Zinc chloride demonstrated acute toxicity via the inhalation route (LC50≤ 1,975 mg/m3). However, since the exposure of the animals to the size of the particles is not truly representative of exposure to humans under normal conditions, it is difficult to assess whether or not, zinc chloride is acutely toxic since a four hour LC50value could not be derived and a clear dose-response relationhip coud not be established. Airway irritation has been observed both in animals and in humans, zinc chloride has the potential to be a respiratory tract irritant.

Zinc sulphate is not acutely toxic via the dermal route (LD50 >2,000 mg/kg bw). Effects of inhalation exposure to zinc sulphate were limited to pulmonary effects only.

Justification for classification or non-classification

Soluble zinc nitrate is harmful following acute oral exposure (300 > LD50 < 2000 mg/kg bw) and meets the classification criteria for harmful if swallowed: Acute Tox. Cat. 4: H332.

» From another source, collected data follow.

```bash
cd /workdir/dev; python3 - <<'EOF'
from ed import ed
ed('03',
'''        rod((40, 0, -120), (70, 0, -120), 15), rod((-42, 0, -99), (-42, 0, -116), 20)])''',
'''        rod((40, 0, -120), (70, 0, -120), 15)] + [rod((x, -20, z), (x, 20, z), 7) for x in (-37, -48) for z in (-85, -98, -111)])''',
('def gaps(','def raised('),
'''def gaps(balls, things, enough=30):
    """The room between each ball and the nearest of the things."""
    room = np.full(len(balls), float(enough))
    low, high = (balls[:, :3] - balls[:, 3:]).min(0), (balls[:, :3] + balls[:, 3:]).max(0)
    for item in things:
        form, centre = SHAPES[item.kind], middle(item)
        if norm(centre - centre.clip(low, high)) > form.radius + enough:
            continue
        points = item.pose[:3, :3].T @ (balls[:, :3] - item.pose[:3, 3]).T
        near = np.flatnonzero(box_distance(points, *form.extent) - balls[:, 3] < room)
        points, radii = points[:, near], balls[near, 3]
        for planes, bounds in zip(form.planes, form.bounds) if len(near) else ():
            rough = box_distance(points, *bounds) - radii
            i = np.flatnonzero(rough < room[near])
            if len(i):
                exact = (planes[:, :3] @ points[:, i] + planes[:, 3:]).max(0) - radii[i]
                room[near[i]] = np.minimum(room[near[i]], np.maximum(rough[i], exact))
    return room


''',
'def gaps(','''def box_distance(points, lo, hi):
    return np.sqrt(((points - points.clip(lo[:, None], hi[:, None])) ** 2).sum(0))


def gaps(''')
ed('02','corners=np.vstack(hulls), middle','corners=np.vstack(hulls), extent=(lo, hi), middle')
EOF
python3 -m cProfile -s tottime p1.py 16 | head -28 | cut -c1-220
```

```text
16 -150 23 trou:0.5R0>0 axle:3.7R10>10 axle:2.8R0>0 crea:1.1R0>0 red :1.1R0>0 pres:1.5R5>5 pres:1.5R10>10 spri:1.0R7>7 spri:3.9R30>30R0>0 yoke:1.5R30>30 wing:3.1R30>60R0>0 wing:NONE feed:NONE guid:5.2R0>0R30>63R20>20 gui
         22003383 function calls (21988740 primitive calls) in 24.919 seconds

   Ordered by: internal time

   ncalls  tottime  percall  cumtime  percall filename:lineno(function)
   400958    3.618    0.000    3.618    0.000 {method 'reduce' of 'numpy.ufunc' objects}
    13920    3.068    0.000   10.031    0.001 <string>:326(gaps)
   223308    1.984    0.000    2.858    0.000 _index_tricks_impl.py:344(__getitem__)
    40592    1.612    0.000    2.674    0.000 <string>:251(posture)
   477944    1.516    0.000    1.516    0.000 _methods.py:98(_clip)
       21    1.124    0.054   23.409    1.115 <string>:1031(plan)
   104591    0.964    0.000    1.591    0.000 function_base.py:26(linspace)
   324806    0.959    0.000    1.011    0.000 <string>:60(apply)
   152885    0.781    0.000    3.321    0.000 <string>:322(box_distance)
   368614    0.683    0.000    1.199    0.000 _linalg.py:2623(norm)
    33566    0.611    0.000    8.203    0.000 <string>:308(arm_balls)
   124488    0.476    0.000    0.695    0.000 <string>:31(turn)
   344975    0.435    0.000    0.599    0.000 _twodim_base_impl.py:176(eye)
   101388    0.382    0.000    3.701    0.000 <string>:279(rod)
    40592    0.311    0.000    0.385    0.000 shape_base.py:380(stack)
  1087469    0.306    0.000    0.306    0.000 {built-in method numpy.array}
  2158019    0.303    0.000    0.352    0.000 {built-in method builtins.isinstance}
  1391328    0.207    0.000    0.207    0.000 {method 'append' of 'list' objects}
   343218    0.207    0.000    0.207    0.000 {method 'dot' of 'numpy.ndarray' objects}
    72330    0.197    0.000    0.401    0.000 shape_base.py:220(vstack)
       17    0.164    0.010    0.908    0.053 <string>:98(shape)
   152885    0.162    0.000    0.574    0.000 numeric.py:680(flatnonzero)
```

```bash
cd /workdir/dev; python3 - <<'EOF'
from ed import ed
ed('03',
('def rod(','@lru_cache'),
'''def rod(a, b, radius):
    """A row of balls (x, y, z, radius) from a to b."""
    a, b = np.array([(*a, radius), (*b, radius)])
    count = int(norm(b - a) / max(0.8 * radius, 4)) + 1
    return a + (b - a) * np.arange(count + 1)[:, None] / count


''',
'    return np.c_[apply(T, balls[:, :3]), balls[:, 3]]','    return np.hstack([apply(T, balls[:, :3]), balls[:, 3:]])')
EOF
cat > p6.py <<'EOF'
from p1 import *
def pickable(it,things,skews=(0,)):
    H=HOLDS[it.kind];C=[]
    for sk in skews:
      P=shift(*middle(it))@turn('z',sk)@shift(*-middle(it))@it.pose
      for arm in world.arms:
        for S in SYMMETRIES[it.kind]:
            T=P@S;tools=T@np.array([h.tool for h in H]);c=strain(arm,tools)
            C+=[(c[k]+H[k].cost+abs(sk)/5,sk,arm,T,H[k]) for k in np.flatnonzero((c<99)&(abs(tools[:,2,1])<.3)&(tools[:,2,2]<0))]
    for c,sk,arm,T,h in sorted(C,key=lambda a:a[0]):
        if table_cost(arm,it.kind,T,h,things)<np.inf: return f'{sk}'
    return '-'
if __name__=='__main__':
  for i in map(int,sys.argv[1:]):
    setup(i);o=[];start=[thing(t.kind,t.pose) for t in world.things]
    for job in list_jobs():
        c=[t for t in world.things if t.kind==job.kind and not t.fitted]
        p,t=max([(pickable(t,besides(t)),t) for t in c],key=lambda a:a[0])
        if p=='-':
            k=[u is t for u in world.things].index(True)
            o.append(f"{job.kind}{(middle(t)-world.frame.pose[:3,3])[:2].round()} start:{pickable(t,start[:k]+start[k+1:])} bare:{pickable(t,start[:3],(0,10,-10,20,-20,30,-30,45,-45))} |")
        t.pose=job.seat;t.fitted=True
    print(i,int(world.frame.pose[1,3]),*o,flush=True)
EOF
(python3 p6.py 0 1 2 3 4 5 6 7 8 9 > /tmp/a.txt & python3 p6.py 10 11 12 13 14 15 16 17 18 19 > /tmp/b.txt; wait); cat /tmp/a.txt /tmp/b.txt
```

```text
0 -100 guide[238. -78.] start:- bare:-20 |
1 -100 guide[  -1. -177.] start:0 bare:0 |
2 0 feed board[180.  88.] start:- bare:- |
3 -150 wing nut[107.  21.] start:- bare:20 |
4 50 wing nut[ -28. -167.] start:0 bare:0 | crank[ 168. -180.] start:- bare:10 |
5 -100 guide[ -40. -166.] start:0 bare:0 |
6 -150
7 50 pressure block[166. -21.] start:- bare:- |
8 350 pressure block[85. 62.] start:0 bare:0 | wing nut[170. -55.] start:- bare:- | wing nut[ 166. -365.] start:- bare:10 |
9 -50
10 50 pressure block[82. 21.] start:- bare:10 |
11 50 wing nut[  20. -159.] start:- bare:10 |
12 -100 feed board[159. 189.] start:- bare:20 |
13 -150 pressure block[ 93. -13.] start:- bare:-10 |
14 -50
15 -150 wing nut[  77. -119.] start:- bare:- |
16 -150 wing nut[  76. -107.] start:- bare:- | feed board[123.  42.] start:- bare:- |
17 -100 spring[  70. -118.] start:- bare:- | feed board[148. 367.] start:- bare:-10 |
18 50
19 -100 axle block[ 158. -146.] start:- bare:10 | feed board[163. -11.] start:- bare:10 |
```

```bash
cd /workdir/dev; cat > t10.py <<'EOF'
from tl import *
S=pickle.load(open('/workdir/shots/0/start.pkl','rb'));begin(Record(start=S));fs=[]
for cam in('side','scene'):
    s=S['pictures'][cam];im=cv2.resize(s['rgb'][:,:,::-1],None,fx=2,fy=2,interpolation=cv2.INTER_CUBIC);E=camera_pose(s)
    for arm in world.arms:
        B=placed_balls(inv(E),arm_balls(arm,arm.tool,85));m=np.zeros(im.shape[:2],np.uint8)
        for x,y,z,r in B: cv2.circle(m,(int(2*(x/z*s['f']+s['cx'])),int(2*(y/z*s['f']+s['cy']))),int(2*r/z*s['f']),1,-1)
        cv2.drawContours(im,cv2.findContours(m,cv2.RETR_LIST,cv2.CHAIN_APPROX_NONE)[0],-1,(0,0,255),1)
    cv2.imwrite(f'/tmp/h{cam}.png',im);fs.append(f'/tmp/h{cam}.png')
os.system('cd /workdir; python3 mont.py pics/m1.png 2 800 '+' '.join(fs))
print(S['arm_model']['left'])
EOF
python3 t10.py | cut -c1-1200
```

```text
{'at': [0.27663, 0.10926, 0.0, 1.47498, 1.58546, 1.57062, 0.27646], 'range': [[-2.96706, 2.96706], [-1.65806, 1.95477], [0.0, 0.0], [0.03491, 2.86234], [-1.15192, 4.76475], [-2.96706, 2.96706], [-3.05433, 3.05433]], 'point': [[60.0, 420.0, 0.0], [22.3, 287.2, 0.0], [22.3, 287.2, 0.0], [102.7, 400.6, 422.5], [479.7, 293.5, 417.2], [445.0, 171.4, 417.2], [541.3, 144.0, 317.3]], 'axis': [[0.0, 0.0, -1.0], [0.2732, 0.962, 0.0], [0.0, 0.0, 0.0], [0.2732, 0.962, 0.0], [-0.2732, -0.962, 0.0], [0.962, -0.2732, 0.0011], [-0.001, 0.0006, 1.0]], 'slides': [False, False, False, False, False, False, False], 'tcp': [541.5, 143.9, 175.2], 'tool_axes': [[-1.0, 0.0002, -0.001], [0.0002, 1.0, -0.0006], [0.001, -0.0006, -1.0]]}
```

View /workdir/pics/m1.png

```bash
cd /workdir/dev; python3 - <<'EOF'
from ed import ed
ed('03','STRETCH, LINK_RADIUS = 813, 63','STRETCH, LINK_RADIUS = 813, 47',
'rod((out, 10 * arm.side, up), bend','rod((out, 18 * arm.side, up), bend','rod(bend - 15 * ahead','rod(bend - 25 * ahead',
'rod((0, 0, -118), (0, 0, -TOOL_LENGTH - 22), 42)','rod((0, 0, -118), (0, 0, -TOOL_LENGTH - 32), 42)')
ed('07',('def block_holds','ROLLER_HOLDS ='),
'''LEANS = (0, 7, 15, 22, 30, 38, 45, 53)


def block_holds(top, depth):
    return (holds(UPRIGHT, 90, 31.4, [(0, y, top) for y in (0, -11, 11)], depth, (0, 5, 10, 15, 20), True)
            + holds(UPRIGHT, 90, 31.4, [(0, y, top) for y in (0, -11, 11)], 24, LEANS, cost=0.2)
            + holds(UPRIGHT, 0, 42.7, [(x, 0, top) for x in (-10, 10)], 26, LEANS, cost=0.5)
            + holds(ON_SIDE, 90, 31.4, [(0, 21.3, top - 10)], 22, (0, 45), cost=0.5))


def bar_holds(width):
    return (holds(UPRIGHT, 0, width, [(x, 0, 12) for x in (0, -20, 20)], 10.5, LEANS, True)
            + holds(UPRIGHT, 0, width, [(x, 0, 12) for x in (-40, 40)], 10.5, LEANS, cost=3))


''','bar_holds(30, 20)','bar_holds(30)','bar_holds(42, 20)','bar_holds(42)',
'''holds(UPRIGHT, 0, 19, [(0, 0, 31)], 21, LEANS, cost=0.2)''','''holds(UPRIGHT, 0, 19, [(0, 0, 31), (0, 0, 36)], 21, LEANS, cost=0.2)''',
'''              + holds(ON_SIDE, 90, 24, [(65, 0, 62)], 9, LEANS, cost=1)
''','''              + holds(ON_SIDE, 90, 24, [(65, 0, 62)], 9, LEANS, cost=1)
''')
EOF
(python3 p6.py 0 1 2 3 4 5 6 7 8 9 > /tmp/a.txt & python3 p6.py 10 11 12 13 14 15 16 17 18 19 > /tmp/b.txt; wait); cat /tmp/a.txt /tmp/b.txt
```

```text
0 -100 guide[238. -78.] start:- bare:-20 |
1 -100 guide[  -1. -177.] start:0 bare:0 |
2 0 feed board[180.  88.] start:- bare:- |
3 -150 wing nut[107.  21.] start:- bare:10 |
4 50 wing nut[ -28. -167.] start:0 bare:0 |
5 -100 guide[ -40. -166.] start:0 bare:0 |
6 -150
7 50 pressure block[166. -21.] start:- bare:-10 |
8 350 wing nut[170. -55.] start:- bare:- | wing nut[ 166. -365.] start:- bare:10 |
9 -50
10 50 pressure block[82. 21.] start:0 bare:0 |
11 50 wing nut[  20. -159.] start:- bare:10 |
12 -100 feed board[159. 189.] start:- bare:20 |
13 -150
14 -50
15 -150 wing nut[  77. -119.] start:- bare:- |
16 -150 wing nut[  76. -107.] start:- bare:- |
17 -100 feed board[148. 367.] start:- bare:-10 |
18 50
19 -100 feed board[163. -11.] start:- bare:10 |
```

There are no specific data for zinc nitrate available on which to evaluate for acute inhalation and dermal toxicity. Read-across towards soluble zinc chloride and zinc sulphate, indicates that zinc nitrate is of very low acute inhalation and dermal toxicity not requiring a classification according to the EC criteria.